Generally speaking, the present invention relates to an interval timer which comprises an axle; a drum rotatably carried by the axle; and having indicia disposed about a periphery of the drum and spaced in a logarithmic scale; means for manually setting the drum at a predetermined indicia setting; a snail gear carried by said drum; a gear member meshing with the snail gear; and drive means coupled to the gear member.
The interval timer of the present invention may be useful for a variety of applications such as timing cooking periods, sunlamp exposures, etc. in which it is desirable to indicate the termination of a time period by actuating an alarm.
Two problems associated with these timers are the impossibility of setting long periods of time on short scales and the inherent inaccuracy of setting short periods of time on long scales. Many interval timers utilize linear scales having short scales of only several minutes, so that setting short periods of time can be accurately accomplished. For example, timing a three minute egg of a five minute linear scale timer encompasses over half the scale, and, therefore, the relative setting accuracy is good. However, this example of a short scale timer cannot be used to time an event of more than five minutes with one setting.
On the other hand, a long linear-scale timer of, for example, three hours such as those used on kitchen ranges cannot be accurately set to short periods of minutes. In the case of the three minute example, this period of time encompasses only one sixtieth of this scale. A logarithmic scale having large divisions for minutes on the lower end of the scale that taper off to hours on the higher end of the scale would solve this problem. Attempts have been made to utilize a logarithmic scale in an interval timer. While such mechanisms have, for the most part, been successful, they were extremely complicated with many parts, and therefore costly to produce and difficult to maintain.

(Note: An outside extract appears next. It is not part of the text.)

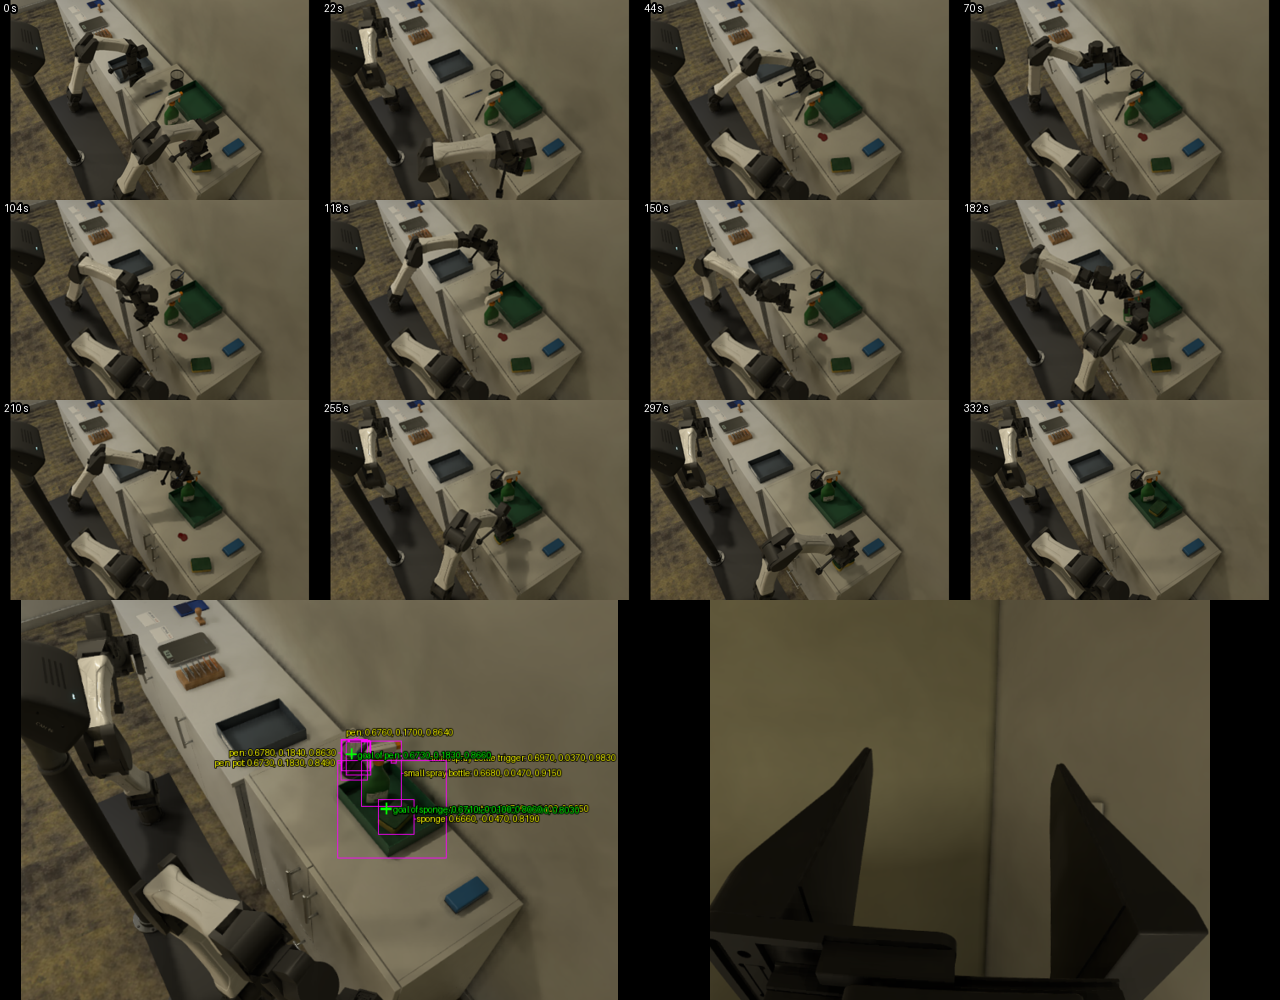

Accordingly, it is a feature of the present invention to provide an interval timer which provides a relatively large number of settings between two extreme time intervals. Another feature of the present invention is to provide an interval timer with the capability of accurately setting minutes on one end of a scale and hours at the other end. Another feature of the present invention is to provide an interval timer having a drum with a logarithmic time scale around its periphery, the drum being driven through a snail gear. Another feature of the invention is to provide an interval timer having a drum driven through a snail gear and a cooperating gear member, the drum having logarithmic settings on its periphery. Still another feature of the present invention is to provide an interval timer having a drum with logarithmic settings and a cam carried by the drum capable of actuating a device, such as an alarm, at the end of a predetermined period of time. Yet another feature of the invention is the provision of an interval timer having a drum with logarithmic time scale around its periphery, the drum being driven through two cooperating snail gears. Another feature of the invention is the provision of an interval timer having a drum driven by two cooperating snail gears with a stop means being carried by one of the snail gears and engaging the other snail gear. Another feature of the invention is to provide an interval timer having a partial gear to stop rotation of a drum at a predetermined period of time. These and other features of the invention will become apparent from the following description taken in conjunction with the accompanying drawings wherein:
FIG. 1 is a vertical section of the interval timer;
FIG. 2 is a section taken along the line 2--2 of FIG. 1; and
FIG. 3 is a pictorial view of a drum used to indicate time intervals for the timer.
Referring now to the drawings, the interval timer 10 of the present invention, in general, includes an axle 12, a drum 14 rotatably carried about the axle, means 16 for manually setting the drum at a desired setting, a first snail gear 18 carried by the drum, a second snail gear 20 meshing with the first snail gear, a partial gear 22 coupled to the second snail gear, and a drive means 24 coupled to the partial gear. Axle 12 is fixedly carried in plates 11 and 13.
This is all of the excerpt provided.